À l'usine aussi, c'est possible. Davidson, Zenika… Les entreprises de services sont particulièrement nombreuses dans le classement Great Place to Work. "En usine, le métier peut être pénible, plus répétitif sans doute que pour un cadre supérieur, mais on peut développer le bien-être au travail dans n'importe quelle entreprise, de n'importe quelle taille, et de n'importe quel secteur", souligne Loïc Dumoulin-Richet, en prenant l'exemple de Valrhona, spécialisée dans la transformation du cacao, ou encore du groupe d'électroménager Seb, qui fait selon lui " énormément de choses sur la santé, pour prévenir les troubles musculo-squelettiques de ses employés en adoptant, entre autres, des postures de travail différentes".
" Pour que la pratique fonctionne bien, il faut qu'elle soit adaptée à la culture de l'entreprise "
Un baby-foot ne suffit pas. À la question "y a-t-il une recette miracle et universelle pour développer le bien-être au travail ?", Loïc Dumoulin-Richet répond cependant par la négative. "Pour que la pratique fonctionne bien, il faut qu'elle soit adaptée à la culture de l'entreprise", note-t-il. "L'exemple flagrant, c'est le baby-foot. Si les dirigeants ne voient pas d'un bon œil le fait de prendre une pause, les employés n'oseront pas y jouer. Vous pouvez donc mettre 18 baby-foots, ça ne marchera jamais. Même chose avec les crèches d'entreprise. Il faut déjà que les employés aient des enfants. Le temps de transport, la localisation de la société, tout ça rentre également en compte".

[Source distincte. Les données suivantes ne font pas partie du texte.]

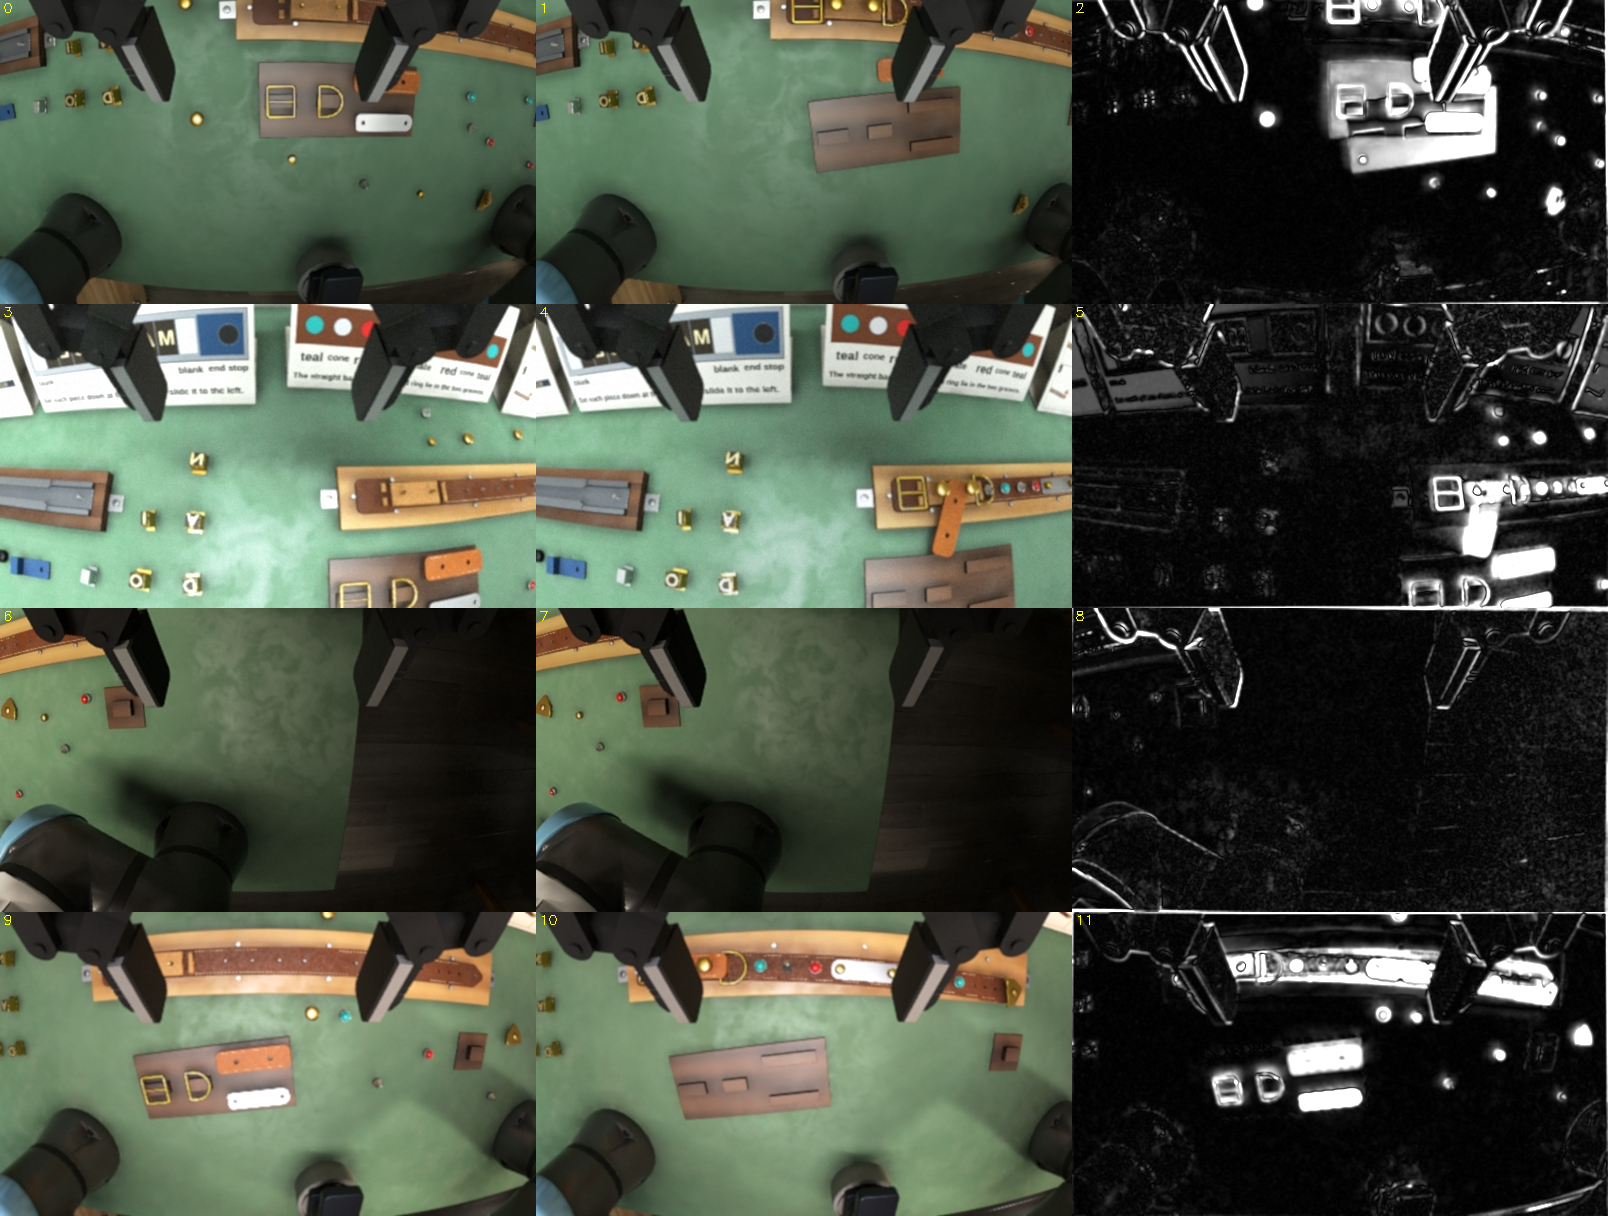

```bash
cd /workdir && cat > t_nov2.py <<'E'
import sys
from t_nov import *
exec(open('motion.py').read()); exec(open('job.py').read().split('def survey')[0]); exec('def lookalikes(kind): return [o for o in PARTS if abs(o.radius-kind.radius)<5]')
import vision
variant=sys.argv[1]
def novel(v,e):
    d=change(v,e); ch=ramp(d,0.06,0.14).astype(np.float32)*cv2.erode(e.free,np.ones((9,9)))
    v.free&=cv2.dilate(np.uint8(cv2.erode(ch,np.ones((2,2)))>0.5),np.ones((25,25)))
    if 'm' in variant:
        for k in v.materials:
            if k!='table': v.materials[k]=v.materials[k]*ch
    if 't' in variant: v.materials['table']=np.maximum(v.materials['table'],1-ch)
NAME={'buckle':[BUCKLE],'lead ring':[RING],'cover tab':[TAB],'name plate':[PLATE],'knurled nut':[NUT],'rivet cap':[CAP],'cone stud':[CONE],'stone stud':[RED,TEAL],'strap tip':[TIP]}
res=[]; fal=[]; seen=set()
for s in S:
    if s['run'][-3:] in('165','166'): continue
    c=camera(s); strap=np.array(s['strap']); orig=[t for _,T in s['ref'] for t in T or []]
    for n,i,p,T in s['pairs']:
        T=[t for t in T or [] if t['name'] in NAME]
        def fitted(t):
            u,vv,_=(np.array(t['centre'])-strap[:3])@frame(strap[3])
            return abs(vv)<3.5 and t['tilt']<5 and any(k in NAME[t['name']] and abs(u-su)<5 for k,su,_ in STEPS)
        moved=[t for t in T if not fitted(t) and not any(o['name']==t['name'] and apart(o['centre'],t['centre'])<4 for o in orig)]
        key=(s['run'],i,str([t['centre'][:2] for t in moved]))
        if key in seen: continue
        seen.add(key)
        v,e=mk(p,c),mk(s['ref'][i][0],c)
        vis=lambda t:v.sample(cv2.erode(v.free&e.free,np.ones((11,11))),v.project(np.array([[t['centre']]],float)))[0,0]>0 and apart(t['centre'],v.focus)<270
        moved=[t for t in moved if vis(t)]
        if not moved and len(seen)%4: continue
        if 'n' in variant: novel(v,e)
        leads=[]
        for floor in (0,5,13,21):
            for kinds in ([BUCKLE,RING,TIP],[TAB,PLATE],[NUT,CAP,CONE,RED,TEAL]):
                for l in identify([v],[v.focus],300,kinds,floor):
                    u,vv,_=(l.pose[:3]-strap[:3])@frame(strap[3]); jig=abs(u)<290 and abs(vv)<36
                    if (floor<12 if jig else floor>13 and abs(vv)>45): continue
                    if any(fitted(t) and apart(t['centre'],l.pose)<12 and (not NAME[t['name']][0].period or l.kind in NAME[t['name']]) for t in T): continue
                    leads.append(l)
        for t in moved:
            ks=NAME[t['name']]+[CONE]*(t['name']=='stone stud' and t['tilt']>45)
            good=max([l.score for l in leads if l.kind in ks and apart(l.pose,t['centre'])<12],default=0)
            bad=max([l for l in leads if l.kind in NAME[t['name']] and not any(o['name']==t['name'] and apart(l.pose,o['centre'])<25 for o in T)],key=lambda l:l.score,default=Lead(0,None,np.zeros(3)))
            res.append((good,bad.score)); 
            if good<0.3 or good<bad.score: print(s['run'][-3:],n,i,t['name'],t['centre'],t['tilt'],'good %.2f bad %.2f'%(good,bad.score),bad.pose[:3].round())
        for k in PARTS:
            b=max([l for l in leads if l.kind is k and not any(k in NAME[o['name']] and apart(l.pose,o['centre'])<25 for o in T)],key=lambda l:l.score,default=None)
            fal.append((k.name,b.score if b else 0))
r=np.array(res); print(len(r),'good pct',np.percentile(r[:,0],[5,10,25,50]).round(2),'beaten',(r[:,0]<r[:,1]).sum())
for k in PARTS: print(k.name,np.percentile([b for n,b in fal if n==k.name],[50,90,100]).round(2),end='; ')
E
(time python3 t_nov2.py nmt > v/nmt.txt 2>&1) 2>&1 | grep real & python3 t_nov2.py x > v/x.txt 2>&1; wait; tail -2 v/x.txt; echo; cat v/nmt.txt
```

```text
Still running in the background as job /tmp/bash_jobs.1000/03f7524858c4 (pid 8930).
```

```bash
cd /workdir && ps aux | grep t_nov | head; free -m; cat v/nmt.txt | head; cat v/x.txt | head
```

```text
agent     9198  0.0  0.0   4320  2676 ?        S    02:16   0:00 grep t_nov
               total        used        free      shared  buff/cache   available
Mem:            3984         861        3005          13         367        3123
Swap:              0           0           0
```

Un cercle vertueux. Les chefs d'entreprise sont en tout cas de plus en plus nombreux à comprendre l'enjeu de la qualité de vie au travail. D'une part, cela renforce l'attractivité de la société. D'autre part, "la performance sociale nourrit la performance économique et inversement. C'est un cercle vertueux", observe encore Loïc Dumoulin-Richet. En somme, un employé heureux travaillera toujours mieux qu'un collègue désabusé. D'autant que, selon Mozart Consulting et le Groupe Apici, le mal-être a coûté en 2013 quelque 13.500 euros par salarié et par an aux entreprises françaises, soit "une perte annuelle au niveau national de 200 milliards d’euros".